Out of the Furnace, perfetto ma senz’anima
Può solo ricevere apprezzamenti Out of the Furnace, il nuovo film del regista americano Scott Cooper, presentato in concorso all’ottava edizione del Festival di Roma. Eppure, non per trovare necessariamente difetti o elementi negativi laddove è difficile scovarne, usciti dalla sala un pizzico di insoddisfazione rimane. Perché se è vero che il lavoro di Cooper così come quello di tutto il cast è impeccabile, il film resta purtroppo ingabbiato in uno schema cinematografico, sia stilistico che narrativo, che non è altro che lo schema classico del cinema americano post New Hollywood, visto, rivisto, rielaborato da mille autori ma in fondo sempre uguale a se stesso.
Sia ben chiaro, ce ne fossero a decine di film così. Tuttavia è lecito richiedere qualcosa in più, aspettarsi un passo in avanti, una nuova prospettiva di indagine della società americana. Senza dubbio di registi e di sceneggiatori che tentano strade ancora non percorse dalla cinematografia hollywoodiana, che rischiano con coraggio, che propongono punti di vista originali e conclusioni non scontate, ne esistono eccome; e allo stesso tempo, forse, non è il “mestierante” Cooper, ottimo confezionatore e pregevole narratore (ricordate Crazy Heart con Jeff Bridges?), il regista giusto da cui aspettarsi e a cui chiedere un lavoro del genere; però guardando Out of the Furnacesi ha la forte sensazione del “già visto”, di un compito perfettamente svolto secondo i dettami della recente tradizione, ma senza una vera e propria anima.
Nel dramma familiare violento portato sullo schermo dal regista, al cui centro è posto lo stretto legame tra due fratelli, uno appena uscito di prigione, l’altro appena tornato dalla guerra, nonché l’opposizione tra due diverse anime della società e della cultura americana, tutto è reso senza sbavature: regia solida, compatta che non accenna perdite di ritmo; attori straordinari, pregni di verità e capaci di ogni piccola sfumatura; una sceneggiatura che non si perde per strada storie e personaggi e che sa dare unità ai tanti (forse troppi) discorsi portati avanti nell’evoluzione narrativa.

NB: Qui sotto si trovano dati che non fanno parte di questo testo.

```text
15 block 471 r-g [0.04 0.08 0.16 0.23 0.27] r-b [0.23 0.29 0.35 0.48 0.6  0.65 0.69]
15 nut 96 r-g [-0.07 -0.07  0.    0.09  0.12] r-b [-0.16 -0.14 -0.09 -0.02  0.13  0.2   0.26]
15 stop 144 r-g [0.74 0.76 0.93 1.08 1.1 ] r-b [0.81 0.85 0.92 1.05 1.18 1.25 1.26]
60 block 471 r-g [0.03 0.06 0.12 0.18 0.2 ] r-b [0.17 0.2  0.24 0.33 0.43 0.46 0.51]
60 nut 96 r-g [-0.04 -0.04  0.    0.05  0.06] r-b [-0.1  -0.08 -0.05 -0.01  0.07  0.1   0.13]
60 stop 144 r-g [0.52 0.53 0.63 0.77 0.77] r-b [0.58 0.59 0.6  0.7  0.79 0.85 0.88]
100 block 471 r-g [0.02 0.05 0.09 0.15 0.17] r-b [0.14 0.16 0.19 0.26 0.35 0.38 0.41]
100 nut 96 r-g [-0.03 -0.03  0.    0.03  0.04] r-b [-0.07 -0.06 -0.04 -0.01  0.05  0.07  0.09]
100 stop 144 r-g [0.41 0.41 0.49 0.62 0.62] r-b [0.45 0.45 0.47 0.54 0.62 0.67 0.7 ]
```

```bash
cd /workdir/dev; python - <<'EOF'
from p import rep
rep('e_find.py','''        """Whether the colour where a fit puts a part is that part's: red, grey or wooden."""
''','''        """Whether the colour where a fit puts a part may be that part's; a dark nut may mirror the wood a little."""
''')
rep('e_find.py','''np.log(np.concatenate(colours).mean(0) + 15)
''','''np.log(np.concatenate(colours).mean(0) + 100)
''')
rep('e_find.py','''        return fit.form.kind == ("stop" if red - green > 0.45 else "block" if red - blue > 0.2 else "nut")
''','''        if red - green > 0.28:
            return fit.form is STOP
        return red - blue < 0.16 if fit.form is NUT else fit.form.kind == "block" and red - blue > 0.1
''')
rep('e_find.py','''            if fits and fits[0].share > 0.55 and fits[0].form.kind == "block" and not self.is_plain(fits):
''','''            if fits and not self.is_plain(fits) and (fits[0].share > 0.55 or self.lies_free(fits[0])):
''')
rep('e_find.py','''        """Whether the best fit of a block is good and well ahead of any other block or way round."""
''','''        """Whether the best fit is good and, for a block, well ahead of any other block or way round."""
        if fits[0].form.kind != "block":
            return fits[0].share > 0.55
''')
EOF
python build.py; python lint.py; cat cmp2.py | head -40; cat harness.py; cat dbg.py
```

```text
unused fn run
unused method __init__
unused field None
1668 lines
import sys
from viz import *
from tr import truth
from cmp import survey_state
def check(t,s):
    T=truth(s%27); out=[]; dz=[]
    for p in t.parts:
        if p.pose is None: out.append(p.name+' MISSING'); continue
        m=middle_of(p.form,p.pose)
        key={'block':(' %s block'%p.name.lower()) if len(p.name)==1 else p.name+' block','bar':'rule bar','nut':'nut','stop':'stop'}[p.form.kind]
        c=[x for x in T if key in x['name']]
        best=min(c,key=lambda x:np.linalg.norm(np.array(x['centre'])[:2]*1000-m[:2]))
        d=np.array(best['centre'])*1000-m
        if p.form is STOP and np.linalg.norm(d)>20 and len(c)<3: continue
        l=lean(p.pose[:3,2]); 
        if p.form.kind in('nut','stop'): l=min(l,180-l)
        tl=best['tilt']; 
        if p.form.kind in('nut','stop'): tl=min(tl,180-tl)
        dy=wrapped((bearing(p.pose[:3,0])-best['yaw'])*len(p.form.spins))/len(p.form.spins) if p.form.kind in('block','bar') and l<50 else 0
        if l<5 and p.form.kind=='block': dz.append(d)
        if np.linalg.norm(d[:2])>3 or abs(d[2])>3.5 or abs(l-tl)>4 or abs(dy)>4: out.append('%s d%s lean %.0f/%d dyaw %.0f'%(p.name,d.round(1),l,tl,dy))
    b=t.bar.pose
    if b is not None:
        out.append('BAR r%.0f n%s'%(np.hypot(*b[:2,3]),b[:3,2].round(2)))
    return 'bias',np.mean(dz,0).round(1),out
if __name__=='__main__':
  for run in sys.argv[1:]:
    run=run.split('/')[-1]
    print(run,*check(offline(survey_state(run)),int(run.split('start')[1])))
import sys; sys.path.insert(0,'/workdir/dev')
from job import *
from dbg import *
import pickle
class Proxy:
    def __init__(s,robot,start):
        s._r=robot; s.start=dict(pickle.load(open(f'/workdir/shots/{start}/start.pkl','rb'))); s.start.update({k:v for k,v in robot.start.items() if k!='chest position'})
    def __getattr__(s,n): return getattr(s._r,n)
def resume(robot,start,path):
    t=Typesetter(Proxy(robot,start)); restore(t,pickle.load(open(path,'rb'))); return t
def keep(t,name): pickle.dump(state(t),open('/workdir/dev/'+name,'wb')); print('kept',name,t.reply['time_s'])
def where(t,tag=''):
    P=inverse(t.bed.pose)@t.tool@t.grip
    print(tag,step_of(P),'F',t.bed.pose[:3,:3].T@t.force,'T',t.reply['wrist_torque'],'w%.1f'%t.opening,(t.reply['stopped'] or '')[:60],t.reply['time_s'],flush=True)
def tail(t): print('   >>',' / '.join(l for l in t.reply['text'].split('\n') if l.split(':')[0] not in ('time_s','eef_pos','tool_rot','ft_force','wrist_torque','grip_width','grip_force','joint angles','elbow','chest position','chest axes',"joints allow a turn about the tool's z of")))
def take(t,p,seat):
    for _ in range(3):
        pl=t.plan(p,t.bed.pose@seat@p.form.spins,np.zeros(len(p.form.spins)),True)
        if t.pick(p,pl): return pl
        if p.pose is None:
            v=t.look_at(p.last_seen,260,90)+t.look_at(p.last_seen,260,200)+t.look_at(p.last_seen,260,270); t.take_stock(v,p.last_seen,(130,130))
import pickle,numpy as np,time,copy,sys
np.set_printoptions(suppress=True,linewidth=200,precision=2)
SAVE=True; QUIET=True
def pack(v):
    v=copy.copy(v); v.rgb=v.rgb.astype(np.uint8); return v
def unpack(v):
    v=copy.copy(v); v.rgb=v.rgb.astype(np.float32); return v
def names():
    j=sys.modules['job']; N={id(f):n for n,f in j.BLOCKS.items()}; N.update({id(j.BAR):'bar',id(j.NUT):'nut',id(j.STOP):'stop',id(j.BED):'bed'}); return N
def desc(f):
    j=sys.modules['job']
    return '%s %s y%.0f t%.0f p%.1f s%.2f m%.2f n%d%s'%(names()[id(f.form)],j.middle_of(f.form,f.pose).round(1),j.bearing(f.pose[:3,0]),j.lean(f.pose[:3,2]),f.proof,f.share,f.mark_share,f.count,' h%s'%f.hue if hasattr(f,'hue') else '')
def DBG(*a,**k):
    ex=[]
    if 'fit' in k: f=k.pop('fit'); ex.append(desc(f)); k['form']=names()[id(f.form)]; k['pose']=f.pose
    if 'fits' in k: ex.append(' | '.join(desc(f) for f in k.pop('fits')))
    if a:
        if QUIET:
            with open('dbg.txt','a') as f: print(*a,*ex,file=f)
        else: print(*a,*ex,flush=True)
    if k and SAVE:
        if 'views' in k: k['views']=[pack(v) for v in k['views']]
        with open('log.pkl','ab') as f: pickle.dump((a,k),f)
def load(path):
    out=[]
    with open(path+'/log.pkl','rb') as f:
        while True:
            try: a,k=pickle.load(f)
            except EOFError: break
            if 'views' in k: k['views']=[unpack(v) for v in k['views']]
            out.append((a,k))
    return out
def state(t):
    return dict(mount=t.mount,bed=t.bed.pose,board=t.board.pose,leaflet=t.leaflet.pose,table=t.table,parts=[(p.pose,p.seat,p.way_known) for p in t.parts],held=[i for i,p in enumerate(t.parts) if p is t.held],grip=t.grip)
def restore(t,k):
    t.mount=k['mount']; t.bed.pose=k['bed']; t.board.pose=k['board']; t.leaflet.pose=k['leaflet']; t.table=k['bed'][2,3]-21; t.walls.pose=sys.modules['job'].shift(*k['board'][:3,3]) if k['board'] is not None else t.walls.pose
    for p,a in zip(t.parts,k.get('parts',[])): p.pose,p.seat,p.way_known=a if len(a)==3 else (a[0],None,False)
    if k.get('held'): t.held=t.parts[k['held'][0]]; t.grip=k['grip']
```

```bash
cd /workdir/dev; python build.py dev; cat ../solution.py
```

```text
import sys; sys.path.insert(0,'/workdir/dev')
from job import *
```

Si sente il presente dell’America con la sua crisi economica, si avverte il suo passato, la sua tradizione, la sua cultura e vengono mostrati in maniera efficace le contraddizioni della sua società. Purtroppo però, si vede solo la mano di un grande artigiano e non di autore in grado di infondere un tocco personale al suo lavoro. Rimangono comunque impresse le splendide atmosfere, permeate di dolore e di dramma; rimane l’affascinante cornice del paesaggio americano, qui diviso tra metropoli e mondo rurale; rimangono altresì le performance impressionanti dei protagonisti, da un Christian Bale ancora in stato di grazia passando ad unCasey Affleck mai così bravo ed arrivando infine ai magnifici comprimari Willem Dafoe, Woddy Harrelson e Forest Whitaker. Però, per assurdo, tutto questo è ancora troppo poco per attestareOut of the Furnace nell’eden del grande cinema.